The International Commission of Jurists was established in 1952 and is composed of 60 eminent judges and lawyers from all regions of the world. It aims to ensure the progressive development and effective implementation of international human rights and international humanitarian law; secure the realization of civil, cultural, economic, political and social rights; safeguard the separation of powers; and guarantee the independence of the judiciary and legal profession.  

The ICJ’s 2014 Report comprehensively documented failures by government authorities to combat political interference, intimidation, arbitrary suspensions and other pressures.  And just last month it published a devastating indictment of Venezuela’s justice system entitled Venezuela Sunset of Rule of Law.Two key passages stand out:

The high level of legal impunity for perpetrators of human rights violations and common felonies stands in stark contrast to the robust manner in which preventive and restrictive measures and prosecutions have been deployed to silence members of civil society, social activists and political opponents…”

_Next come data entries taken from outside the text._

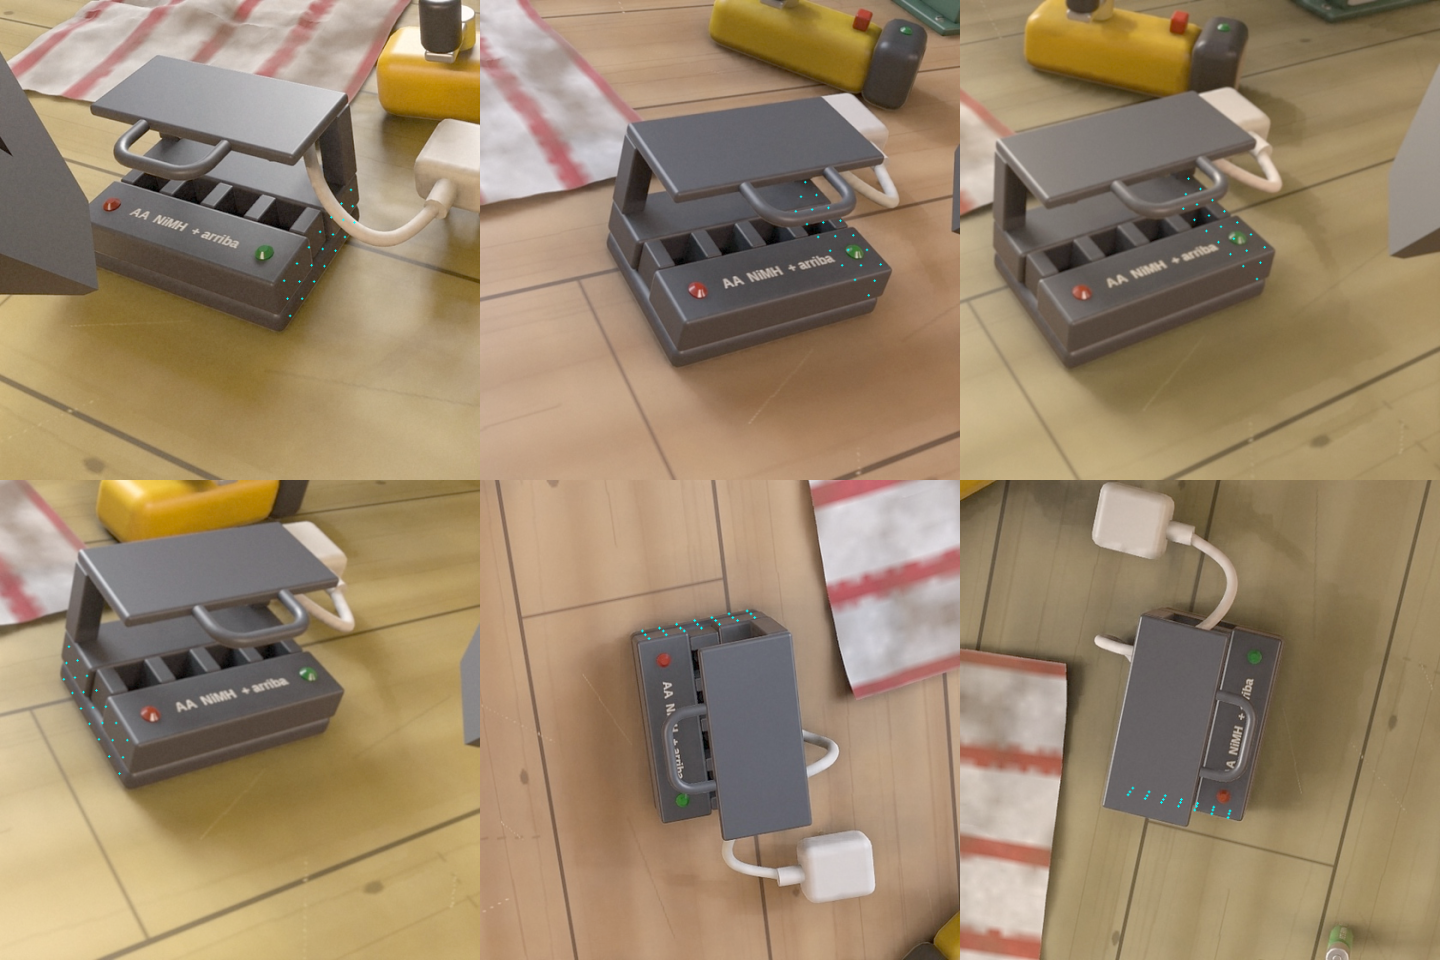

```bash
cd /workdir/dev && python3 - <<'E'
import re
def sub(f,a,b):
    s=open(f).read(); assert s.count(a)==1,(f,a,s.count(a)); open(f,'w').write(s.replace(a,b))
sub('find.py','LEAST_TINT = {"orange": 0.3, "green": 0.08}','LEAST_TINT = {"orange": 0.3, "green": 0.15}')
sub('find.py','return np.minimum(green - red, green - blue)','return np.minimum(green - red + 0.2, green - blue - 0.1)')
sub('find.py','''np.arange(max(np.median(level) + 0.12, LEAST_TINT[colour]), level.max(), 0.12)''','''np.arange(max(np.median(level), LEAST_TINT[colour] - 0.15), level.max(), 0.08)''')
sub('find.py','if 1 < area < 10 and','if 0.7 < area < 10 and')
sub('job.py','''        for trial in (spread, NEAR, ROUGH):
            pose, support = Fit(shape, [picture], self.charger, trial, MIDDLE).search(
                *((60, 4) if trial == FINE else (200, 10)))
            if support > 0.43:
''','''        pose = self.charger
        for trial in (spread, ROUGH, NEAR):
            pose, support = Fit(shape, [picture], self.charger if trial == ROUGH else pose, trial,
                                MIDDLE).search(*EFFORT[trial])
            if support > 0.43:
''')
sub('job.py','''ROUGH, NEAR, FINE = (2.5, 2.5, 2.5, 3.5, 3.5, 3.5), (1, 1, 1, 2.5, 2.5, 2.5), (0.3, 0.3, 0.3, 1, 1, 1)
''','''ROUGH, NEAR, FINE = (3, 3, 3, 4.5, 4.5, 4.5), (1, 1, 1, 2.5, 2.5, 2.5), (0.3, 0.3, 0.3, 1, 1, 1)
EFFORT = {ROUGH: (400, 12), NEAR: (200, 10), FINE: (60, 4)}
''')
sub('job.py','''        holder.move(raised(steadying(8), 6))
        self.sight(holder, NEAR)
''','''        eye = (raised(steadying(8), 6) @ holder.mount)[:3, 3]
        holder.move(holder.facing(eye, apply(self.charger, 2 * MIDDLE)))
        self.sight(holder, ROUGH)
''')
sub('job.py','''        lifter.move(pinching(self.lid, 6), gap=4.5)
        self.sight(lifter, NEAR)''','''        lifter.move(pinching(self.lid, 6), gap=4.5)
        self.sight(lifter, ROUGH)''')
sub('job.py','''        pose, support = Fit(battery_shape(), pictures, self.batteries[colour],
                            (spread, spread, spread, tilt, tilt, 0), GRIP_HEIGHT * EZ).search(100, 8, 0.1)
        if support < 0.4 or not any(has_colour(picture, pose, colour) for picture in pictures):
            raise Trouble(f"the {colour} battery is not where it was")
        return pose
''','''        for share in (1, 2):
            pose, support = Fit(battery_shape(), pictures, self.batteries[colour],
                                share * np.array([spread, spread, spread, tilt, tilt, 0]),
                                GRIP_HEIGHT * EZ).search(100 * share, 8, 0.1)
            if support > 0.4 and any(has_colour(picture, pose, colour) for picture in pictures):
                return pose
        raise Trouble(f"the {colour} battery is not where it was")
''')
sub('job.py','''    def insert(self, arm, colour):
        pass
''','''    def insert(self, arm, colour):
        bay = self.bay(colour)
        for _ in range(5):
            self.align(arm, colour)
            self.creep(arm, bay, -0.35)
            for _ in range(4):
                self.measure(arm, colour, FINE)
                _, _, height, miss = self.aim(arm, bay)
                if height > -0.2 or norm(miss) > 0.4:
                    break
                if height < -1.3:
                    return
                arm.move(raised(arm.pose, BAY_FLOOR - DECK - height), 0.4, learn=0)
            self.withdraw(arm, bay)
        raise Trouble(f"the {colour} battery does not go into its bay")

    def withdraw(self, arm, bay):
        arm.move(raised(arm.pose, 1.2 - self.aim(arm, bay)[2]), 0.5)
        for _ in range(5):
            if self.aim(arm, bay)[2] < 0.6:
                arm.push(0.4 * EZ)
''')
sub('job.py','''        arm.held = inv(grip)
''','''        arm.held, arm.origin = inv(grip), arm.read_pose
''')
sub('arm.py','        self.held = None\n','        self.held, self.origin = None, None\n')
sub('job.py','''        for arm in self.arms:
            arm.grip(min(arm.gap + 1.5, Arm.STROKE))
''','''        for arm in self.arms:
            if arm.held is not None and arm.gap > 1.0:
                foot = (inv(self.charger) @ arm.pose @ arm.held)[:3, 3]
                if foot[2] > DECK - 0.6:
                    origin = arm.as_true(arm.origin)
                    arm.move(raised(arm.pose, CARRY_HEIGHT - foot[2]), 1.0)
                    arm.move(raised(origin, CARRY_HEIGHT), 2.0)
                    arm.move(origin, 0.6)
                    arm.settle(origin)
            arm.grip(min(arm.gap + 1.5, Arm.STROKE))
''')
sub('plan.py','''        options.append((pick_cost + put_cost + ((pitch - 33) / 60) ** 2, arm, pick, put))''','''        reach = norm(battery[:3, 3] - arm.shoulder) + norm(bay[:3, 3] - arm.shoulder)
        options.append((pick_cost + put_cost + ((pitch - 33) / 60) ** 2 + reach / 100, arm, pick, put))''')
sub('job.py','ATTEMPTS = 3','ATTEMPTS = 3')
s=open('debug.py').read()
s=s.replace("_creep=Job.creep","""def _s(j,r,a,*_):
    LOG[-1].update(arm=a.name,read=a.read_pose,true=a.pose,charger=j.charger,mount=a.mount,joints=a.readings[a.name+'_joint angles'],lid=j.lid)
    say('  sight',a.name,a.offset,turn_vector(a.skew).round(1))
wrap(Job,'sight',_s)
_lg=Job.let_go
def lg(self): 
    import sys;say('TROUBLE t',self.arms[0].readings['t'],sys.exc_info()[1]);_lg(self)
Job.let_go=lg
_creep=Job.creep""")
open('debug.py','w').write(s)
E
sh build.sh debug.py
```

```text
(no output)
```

“There is a clear disconnect between what is contained in the country’s Constitution and international obligations, and what happens in practice,”

While justice sleeps, the unjust do their worst.  There are well-documented examples of government officials using state media to intimidate lawyers who offer representation to those being prosecuted and who offer contrary evidence and argument to the Government’s narrative on human rights.

There have also been cases of human rights lawyers accused of conspiracy and imprisoned along with their defendants with a total disregard of due process.   On this subject, a group of United Nations and Inter-American Commission on Human Rights experts have sought assurances that the State stop using Con el Mazo Dando, a late night show hosted by the President of the Parliament, to bully human rights defenders and have called on the Venezuelan authorities “to immediately cease the targeting of rights activists.”  

If you guessed that, in response, senior state officials doubled-down on flagrantly violating and fettering the justice system’s independence, you would be right. On October 26th, Venezuela’s most senior “diplomat” (President Maduro) urged the immediate prosecution of Lorenzo Mendoza for discussing Venezuela’s economy in a private telephone conversation with Ricardo Haussman, a respected US-based academic.

Of course, such things will not come as news to avid Venezuela news watchers. But the reputational weight of the IBA and the ICJ makes it impossible to dismiss the concerns raised as merely partisan attacks. As organizations, they are uniquely positioned to document some sad truths that will build international criminal law cases against some the regime’s chief magistrates.

Of the Chavez-infused judiciary and the Venezuelan people’s reaction, Panza might have said: “[the] bad thing about sleep, as far as I’ve ever heard, and that is that it resembles death, since there’s very little difference between a sleeping man and a corpse.”

When the IBA and the ICJ can’t tell the difference between the two, you know things have come to a head.